Las calles de Zaragoza se embriagan con sus personajes y el
cierzo es uno más entre ellos, nos invita a callejear por la ciudad, por sus
mercadillos, por las librerías y los restaurantes, por los portales, por el
parque grande y, como no, por los bancos desprovistos de dignidad y trabajo.
A veces la puntualidad se muestra en un día lluvioso, en el
corazón de un hijo perdido, en el tartamudeo de una pregunta ávida de
respuesta, en una hora arraigada en una cita, en el jazz de una mirada, en el
abismo de la realidad.
El 14 de septiembre de 2008, la primavera de 2030, son días
contados en la herrumbre de la lluvia, en la certeza de la palabra, en la
avenida ciega del vuelo, en el paréntesis que separa el pasado de un futuro sin
miedo, en la vida de Ismael y su experiencia decomisada al viento.
El autor, capítulo a capítulo, nos acerca al inicio y al
final de una vida que bien pudiera ser la nuestra.
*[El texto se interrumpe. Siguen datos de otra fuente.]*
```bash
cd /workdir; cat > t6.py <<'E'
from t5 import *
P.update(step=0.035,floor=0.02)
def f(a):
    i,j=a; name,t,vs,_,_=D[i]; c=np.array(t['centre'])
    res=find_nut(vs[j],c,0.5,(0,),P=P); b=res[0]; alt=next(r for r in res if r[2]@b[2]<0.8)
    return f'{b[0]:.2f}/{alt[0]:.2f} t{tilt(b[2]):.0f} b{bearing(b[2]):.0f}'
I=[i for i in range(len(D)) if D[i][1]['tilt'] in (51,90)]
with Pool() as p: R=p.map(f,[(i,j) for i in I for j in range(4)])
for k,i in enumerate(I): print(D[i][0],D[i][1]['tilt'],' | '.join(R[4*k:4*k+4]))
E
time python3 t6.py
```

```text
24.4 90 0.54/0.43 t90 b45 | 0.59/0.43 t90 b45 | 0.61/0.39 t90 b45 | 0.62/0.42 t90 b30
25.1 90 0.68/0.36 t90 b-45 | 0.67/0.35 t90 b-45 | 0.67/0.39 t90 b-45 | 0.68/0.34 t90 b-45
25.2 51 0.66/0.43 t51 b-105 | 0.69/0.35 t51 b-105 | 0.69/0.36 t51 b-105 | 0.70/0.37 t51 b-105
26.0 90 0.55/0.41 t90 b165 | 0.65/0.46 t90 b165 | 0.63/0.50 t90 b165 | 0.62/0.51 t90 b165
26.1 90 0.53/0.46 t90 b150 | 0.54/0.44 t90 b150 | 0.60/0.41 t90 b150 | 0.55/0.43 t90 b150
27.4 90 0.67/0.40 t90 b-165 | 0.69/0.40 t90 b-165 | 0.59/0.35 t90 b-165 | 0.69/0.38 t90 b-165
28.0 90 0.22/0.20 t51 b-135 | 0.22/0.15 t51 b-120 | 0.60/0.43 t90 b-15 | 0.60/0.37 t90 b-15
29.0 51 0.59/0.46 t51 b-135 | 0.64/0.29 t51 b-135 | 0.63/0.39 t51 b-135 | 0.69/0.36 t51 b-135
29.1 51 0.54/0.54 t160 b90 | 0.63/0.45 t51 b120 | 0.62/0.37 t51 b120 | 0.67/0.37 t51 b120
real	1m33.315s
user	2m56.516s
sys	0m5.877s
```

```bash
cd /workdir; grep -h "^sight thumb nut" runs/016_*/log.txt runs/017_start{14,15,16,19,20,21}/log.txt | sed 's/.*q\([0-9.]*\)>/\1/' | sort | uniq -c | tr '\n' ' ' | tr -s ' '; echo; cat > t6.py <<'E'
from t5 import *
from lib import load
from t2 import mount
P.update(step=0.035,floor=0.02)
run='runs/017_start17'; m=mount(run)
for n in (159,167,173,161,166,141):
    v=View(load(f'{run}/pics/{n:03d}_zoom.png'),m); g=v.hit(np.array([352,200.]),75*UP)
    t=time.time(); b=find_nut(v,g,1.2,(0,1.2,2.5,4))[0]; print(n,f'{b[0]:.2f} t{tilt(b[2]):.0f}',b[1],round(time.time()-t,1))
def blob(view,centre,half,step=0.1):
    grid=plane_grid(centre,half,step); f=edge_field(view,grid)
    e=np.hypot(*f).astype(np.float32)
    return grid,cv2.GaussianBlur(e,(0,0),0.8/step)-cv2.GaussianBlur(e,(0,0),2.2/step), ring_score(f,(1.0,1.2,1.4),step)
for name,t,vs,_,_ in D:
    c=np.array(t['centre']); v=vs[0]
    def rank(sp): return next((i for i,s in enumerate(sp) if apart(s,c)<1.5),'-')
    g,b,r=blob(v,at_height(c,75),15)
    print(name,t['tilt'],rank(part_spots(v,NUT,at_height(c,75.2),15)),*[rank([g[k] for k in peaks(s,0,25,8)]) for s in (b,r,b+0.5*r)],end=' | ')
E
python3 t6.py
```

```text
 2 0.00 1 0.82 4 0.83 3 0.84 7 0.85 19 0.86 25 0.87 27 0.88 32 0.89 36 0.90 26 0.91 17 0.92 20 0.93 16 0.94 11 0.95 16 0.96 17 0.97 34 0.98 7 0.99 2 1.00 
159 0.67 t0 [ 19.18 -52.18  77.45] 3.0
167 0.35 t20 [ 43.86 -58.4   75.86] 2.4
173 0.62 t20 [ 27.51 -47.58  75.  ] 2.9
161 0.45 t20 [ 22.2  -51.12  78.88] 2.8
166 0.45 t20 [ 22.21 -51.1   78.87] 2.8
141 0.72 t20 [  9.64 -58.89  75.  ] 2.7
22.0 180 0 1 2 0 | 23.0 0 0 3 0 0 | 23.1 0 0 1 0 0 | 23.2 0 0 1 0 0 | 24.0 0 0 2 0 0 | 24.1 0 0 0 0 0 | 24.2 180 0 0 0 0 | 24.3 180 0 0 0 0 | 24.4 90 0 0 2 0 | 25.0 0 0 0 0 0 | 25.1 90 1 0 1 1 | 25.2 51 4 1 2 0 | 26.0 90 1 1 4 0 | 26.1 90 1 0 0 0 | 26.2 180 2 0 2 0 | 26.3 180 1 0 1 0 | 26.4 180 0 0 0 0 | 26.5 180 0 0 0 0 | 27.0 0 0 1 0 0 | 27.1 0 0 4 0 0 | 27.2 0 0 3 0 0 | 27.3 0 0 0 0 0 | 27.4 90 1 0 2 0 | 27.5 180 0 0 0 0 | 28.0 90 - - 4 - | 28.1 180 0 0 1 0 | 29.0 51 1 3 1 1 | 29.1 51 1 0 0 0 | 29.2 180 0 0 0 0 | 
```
Cada día vemos vagabundos
inundando las aceras, las esquinas de nuestras ciudades y somos incapaces de
mirarles a los ojos cuando nos hablan.
Os invito a perderos en esta novela, a degustar su sabor a
palabra, a desdoblar cada página en el margen de su testimonio. Su autor,
Francisco Urbano y su obra no os dejarán indiferentes.